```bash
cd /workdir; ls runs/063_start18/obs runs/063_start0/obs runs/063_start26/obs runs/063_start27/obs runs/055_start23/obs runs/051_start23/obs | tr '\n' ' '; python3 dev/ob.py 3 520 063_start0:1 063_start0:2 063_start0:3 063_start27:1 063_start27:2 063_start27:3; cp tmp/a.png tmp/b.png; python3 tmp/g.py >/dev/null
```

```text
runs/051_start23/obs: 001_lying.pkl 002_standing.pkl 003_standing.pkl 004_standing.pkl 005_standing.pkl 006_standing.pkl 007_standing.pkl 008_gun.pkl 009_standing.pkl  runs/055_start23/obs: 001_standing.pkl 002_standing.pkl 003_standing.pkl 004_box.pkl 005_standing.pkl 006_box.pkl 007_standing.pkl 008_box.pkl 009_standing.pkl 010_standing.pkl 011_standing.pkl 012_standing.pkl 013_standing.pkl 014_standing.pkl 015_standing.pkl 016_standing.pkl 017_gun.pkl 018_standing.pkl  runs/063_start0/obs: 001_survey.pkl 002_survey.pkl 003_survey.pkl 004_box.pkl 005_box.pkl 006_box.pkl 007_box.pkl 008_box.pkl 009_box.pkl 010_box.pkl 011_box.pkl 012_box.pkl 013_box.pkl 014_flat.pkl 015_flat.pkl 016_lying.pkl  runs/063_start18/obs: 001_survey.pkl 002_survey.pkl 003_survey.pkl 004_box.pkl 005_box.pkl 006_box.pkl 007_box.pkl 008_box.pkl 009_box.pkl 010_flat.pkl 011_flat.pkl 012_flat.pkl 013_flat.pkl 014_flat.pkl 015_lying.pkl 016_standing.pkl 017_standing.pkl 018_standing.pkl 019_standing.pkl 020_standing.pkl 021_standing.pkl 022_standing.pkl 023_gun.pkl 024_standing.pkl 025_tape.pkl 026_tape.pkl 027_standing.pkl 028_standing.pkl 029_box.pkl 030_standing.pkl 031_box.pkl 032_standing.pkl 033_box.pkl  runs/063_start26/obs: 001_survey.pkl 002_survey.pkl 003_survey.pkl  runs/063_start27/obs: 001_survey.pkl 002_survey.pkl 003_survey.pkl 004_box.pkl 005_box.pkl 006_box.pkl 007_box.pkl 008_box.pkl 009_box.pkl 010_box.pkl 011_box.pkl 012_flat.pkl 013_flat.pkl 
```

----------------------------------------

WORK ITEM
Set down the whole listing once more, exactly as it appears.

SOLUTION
```bash
cd /workdir; ls runs/063_start18/obs runs/063_start0/obs runs/063_start26/obs runs/063_start27/obs runs/055_start23/obs runs/051_start23/obs | tr '\n' ' '; python3 dev/ob.py 3 520 063_start0:1 063_start0:2 063_start0:3 063_start27:1 063_start27:2 063_start27:3; cp tmp/a.png tmp/b.png; python3 tmp/g.py >/dev/null
```

```text
runs/051_start23/obs: 001_lying.pkl 002_standing.pkl 003_standing.pkl 004_standing.pkl 005_standing.pkl 006_standing.pkl 007_standing.pkl 008_gun.pkl 009_standing.pkl  runs/055_start23/obs: 001_standing.pkl 002_standing.pkl 003_standing.pkl 004_box.pkl 005_standing.pkl 006_box.pkl 007_standing.pkl 008_box.pkl 009_standing.pkl 010_standing.pkl 011_standing.pkl 012_standing.pkl 013_standing.pkl 014_standing.pkl 015_standing.pkl 016_standing.pkl 017_gun.pkl 018_standing.pkl  runs/063_start0/obs: 001_survey.pkl 002_survey.pkl 003_survey.pkl 004_box.pkl 005_box.pkl 006_box.pkl 007_box.pkl 008_box.pkl 009_box.pkl 010_box.pkl 011_box.pkl 012_box.pkl 013_box.pkl 014_flat.pkl 015_flat.pkl 016_lying.pkl  runs/063_start18/obs: 001_survey.pkl 002_survey.pkl 003_survey.pkl 004_box.pkl 005_box.pkl 006_box.pkl 007_box.pkl 008_box.pkl 009_box.pkl 010_flat.pkl 011_flat.pkl 012_flat.pkl 013_flat.pkl 014_flat.pkl 015_lying.pkl 016_standing.pkl 017_standing.pkl 018_standing.pkl 019_standing.pkl 020_standing.pkl 021_standing.pkl 022_standing.pkl 023_gun.pkl 024_standing.pkl 025_tape.pkl 026_tape.pkl 027_standing.pkl 028_standing.pkl 029_box.pkl 030_standing.pkl 031_box.pkl 032_standing.pkl 033_box.pkl  runs/063_start26/obs: 001_survey.pkl 002_survey.pkl 003_survey.pkl  runs/063_start27/obs: 001_survey.pkl 002_survey.pkl 003_survey.pkl 004_box.pkl 005_box.pkl 006_box.pkl 007_box.pkl 008_box.pkl 009_box.pkl 010_box.pkl 011_box.pkl 012_flat.pkl 013_flat.pkl 
```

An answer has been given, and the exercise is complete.